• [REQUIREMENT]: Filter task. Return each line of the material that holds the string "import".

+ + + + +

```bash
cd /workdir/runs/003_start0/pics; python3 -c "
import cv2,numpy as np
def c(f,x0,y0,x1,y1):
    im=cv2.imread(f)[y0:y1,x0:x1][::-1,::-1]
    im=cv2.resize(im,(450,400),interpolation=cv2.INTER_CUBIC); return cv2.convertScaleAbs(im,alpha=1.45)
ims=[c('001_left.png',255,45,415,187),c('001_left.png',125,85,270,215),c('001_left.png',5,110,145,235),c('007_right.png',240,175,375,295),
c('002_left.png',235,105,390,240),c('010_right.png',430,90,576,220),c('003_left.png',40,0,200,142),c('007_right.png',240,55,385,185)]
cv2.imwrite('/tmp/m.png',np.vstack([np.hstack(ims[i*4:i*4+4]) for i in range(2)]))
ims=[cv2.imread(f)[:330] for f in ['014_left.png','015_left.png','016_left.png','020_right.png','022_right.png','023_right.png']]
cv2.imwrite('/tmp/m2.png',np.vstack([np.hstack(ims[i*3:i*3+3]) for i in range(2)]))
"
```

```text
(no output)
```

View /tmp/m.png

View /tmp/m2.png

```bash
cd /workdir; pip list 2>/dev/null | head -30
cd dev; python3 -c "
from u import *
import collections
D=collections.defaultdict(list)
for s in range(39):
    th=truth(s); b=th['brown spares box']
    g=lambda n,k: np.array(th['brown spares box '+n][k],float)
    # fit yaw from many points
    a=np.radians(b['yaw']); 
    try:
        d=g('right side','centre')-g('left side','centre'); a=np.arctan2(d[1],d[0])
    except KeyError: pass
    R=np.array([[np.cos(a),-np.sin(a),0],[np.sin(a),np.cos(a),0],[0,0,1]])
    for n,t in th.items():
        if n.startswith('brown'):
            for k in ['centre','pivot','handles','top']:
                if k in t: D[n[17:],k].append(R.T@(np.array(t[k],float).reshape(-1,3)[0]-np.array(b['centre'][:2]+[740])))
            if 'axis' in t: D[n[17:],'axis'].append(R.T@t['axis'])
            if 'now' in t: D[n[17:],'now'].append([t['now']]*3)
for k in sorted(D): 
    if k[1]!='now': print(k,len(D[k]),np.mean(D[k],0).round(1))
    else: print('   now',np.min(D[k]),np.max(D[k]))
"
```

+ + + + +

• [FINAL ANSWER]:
import cv2,numpy as np
from u import *
import collections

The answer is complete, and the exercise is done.